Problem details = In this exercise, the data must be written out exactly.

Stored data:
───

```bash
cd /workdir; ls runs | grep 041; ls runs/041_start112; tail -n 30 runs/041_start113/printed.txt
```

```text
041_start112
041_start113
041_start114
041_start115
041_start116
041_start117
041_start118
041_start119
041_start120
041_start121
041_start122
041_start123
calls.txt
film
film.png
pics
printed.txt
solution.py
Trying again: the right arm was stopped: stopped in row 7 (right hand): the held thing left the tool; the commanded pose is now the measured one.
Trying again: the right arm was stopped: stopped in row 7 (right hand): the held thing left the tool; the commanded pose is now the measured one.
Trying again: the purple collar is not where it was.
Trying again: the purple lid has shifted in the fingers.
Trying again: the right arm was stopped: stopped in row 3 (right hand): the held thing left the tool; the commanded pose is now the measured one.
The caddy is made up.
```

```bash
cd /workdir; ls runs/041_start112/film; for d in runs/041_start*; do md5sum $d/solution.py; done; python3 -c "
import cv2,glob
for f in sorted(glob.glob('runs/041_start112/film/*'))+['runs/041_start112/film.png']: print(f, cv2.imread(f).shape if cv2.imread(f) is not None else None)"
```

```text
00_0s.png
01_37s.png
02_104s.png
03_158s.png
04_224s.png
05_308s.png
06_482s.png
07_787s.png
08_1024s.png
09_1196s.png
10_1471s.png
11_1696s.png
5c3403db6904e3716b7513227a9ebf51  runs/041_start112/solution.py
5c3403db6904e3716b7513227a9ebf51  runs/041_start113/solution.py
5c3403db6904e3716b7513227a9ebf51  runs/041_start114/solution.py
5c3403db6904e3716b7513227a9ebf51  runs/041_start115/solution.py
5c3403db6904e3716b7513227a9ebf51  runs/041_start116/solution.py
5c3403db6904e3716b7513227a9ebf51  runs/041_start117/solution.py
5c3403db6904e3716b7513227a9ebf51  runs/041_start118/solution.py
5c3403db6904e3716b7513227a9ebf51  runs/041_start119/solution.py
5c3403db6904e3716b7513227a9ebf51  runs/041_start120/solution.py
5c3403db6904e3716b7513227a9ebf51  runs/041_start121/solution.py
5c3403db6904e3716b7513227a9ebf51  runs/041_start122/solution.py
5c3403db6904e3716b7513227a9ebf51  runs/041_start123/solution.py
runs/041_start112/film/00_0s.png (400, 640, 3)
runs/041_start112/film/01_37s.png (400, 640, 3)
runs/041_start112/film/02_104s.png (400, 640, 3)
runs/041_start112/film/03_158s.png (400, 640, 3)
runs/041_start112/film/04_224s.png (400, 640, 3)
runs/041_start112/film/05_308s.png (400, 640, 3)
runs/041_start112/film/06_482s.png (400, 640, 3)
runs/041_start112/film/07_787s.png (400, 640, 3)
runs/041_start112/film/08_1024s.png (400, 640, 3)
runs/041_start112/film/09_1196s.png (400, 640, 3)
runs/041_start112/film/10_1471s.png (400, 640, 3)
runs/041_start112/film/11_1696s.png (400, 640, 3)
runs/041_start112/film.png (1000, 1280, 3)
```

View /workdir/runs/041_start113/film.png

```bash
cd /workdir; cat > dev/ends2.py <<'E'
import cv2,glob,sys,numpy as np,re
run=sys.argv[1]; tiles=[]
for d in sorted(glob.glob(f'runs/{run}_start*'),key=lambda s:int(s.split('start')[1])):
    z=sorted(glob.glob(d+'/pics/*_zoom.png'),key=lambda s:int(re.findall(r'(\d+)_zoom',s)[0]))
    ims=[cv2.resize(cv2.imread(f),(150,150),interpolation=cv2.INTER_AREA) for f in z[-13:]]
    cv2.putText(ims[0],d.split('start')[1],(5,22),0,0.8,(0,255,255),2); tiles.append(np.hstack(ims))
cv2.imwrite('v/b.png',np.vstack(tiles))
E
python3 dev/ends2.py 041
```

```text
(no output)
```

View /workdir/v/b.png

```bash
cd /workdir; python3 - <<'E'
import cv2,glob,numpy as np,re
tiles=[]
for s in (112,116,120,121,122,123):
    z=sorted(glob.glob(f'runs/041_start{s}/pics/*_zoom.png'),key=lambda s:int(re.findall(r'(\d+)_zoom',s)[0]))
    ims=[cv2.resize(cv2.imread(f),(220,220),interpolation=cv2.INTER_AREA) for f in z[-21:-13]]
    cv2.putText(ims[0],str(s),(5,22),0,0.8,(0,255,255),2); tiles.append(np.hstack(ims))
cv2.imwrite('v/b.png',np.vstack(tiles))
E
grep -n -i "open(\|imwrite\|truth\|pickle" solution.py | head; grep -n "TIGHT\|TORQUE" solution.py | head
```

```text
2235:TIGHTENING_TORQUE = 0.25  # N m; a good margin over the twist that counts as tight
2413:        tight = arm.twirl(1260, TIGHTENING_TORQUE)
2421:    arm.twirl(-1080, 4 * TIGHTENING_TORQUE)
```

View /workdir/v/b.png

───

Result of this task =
```bash
cd /workdir; ls runs | grep 041; ls runs/041_start112; tail -n 30 runs/041_start113/printed.txt
```

```text
041_start112
041_start113
041_start114
041_start115
041_start116
041_start117
041_start118
041_start119
041_start120
041_start121
041_start122
041_start123
calls.txt
film
film.png
pics
printed.txt
solution.py
Trying again: the right arm was stopped: stopped in row 7 (right hand): the held thing left the tool; the commanded pose is now the measured one.
Trying again: the right arm was stopped: stopped in row 7 (right hand): the held thing left the tool; the commanded pose is now the measured one.
Trying again: the purple collar is not where it was.
Trying again: the purple lid has shifted in the fingers.
Trying again: the right arm was stopped: stopped in row 3 (right hand): the held thing left the tool; the commanded pose is now the measured one.
The caddy is made up.
```

```bash
cd /workdir; ls runs/041_start112/film; for d in runs/041_start*; do md5sum $d/solution.py; done; python3 -c "
import cv2,glob
for f in sorted(glob.glob('runs/041_start112/film/*'))+['runs/041_start112/film.png']: print(f, cv2.imread(f).shape if cv2.imread(f) is not None else None)"
```

```text
00_0s.png
01_37s.png
02_104s.png
03_158s.png
04_224s.png
05_308s.png
06_482s.png
07_787s.png
08_1024s.png
09_1196s.png
10_1471s.png
11_1696s.png
5c3403db6904e3716b7513227a9ebf51  runs/041_start112/solution.py
5c3403db6904e3716b7513227a9ebf51  runs/041_start113/solution.py
5c3403db6904e3716b7513227a9ebf51  runs/041_start114/solution.py
5c3403db6904e3716b7513227a9ebf51  runs/041_start115/solution.py
5c3403db6904e3716b7513227a9ebf51  runs/041_start116/solution.py
5c3403db6904e3716b7513227a9ebf51  runs/041_start117/solution.py
5c3403db6904e3716b7513227a9ebf51  runs/041_start118/solution.py
5c3403db6904e3716b7513227a9ebf51  runs/041_start119/solution.py
5c3403db6904e3716b7513227a9ebf51  runs/041_start120/solution.py
5c3403db6904e3716b7513227a9ebf51  runs/041_start121/solution.py
5c3403db6904e3716b7513227a9ebf51  runs/041_start122/solution.py
5c3403db6904e3716b7513227a9ebf51  runs/041_start123/solution.py
runs/041_start112/film/00_0s.png (400, 640, 3)
runs/041_start112/film/01_37s.png (400, 640, 3)
runs/041_start112/film/02_104s.png (400, 640, 3)
runs/041_start112/film/03_158s.png (400, 640, 3)
runs/041_start112/film/04_224s.png (400, 640, 3)
runs/041_start112/film/05_308s.png (400, 640, 3)
runs/041_start112/film/06_482s.png (400, 640, 3)
runs/041_start112/film/07_787s.png (400, 640, 3)
runs/041_start112/film/08_1024s.png (400, 640, 3)
runs/041_start112/film/09_1196s.png (400, 640, 3)
runs/041_start112/film/10_1471s.png (400, 640, 3)
runs/041_start112/film/11_1696s.png (400, 640, 3)
runs/041_start112/film.png (1000, 1280, 3)
```

View /workdir/runs/041_start113/film.png

```bash
cd /workdir; cat > dev/ends2.py <<'E'
import cv2,glob,sys,numpy as np,re
run=sys.argv[1]; tiles=[]
for d in sorted(glob.glob(f'runs/{run}_start*'),key=lambda s:int(s.split('start')[1])):
    z=sorted(glob.glob(d+'/pics/*_zoom.png'),key=lambda s:int(re.findall(r'(\d+)_zoom',s)[0]))
    ims=[cv2.resize(cv2.imread(f),(150,150),interpolation=cv2.INTER_AREA) for f in z[-13:]]
    cv2.putText(ims[0],d.split('start')[1],(5,22),0,0.8,(0,255,255),2); tiles.append(np.hstack(ims))
cv2.imwrite('v/b.png',np.vstack(tiles))
E
python3 dev/ends2.py 041
```

```text
(no output)
```

View /workdir/v/b.png

```bash
cd /workdir; python3 - <<'E'
import cv2,glob,numpy as np,re
tiles=[]
for s in (112,116,120,121,122,123):
    z=sorted(glob.glob(f'runs/041_start{s}/pics/*_zoom.png'),key=lambda s:int(re.findall(r'(\d+)_zoom',s)[0]))
    ims=[cv2.resize(cv2.imread(f),(220,220),interpolation=cv2.INTER_AREA) for f in z[-21:-13]]
    cv2.putText(ims[0],str(s),(5,22),0,0.8,(0,255,255),2); tiles.append(np.hstack(ims))
cv2.imwrite('v/b.png',np.vstack(tiles))
E
grep -n -i "open(\|imwrite\|truth\|pickle" solution.py | head; grep -n "TIGHT\|TORQUE" solution.py | head
```

```text
2235:TIGHTENING_TORQUE = 0.25  # N m; a good margin over the twist that counts as tight
2413:        tight = arm.twirl(1260, TIGHTENING_TORQUE)
2421:    arm.twirl(-1080, 4 * TIGHTENING_TORQUE)
```

View /workdir/v/b.png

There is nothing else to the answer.